アンドレア・デル・サルト
1487–1530 · フィレンツェ共和国 · 盛期ルネサンス
ストーリー
アンドレア・デル・サルトは盛期ルネサンスのフィレンツェで活動し、ミケランジェロや、少し年下のラファエロと同時代を生きた。同時代の人々は、その非の打ちどころのない素描と色彩ゆえに、彼を「完璧無欠の画家」とあだ名した。1518年、フランス王フランソワ1世は彼をフォンテーヌブローのフランス宮廷に招き、王室の蒐集のためにイタリアの美術品を買う資金を与えた。

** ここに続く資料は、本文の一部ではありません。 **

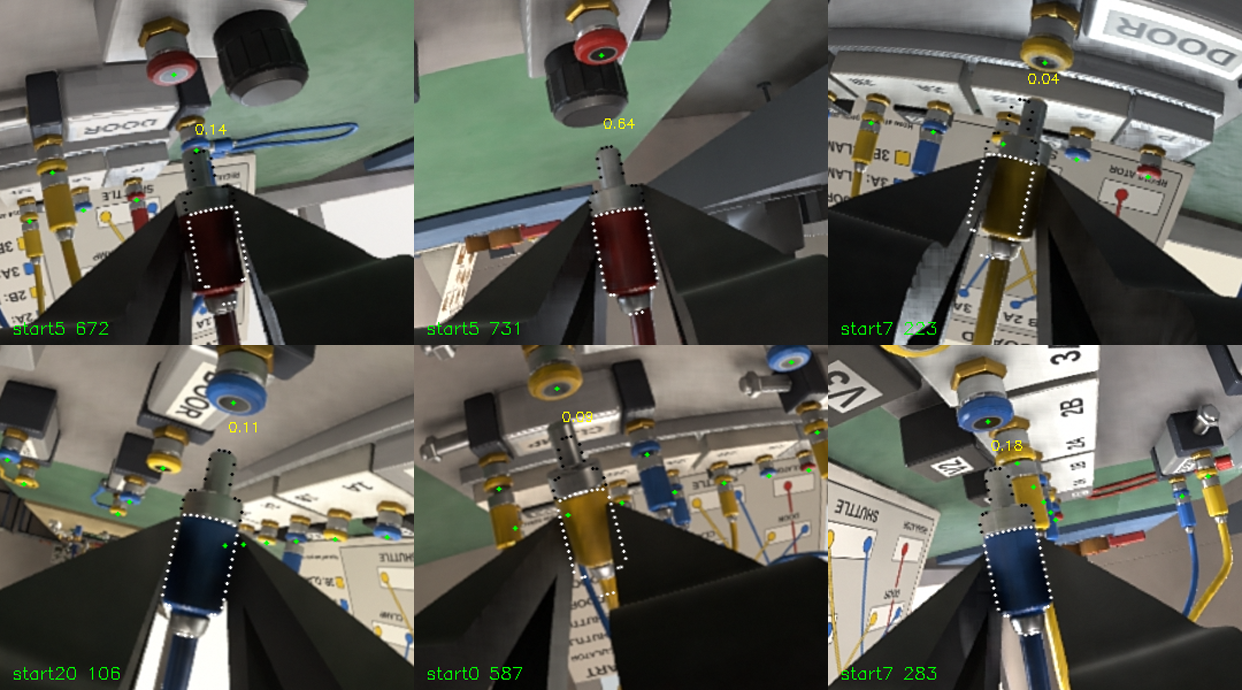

数十年後に書かれた16世紀の伝記作家ジョルジョ・ヴァザーリの記述によれば、アンドレアはその資金を受け取りながら、フランスに戻る代わりに、フィレンツェに家を建てるのに費やしたという。市を離れたがらなかった妻ルクレツィア・デル・フェーデにうながされてのことだと伝えられる。彼は二度とフランソワ1世の宮廷に戻らなかった。この話は、アンドレアの死から3世紀後に有名になった。詩人ロバート・ブラウニングがそれを『アンドレア・デル・サルト(「完璧無欠の画家」と呼ばれる)』という劇的独白に仕立て、そのなかでアンドレアは夕暮れのアトリエで、自らの気概の欠如をルクレツィアに説き明かすのだ。
ヴァザーリの説は今では歴史家に大いに懐疑的に扱われ、まったくの創作だと呼ぶ者もいる。だがブラウニングの詩は今日でも英文学の講義で教えられている。アンドレアが実際には返し損ねてなどいなかったかもしれない借財の上に築かれた詩が。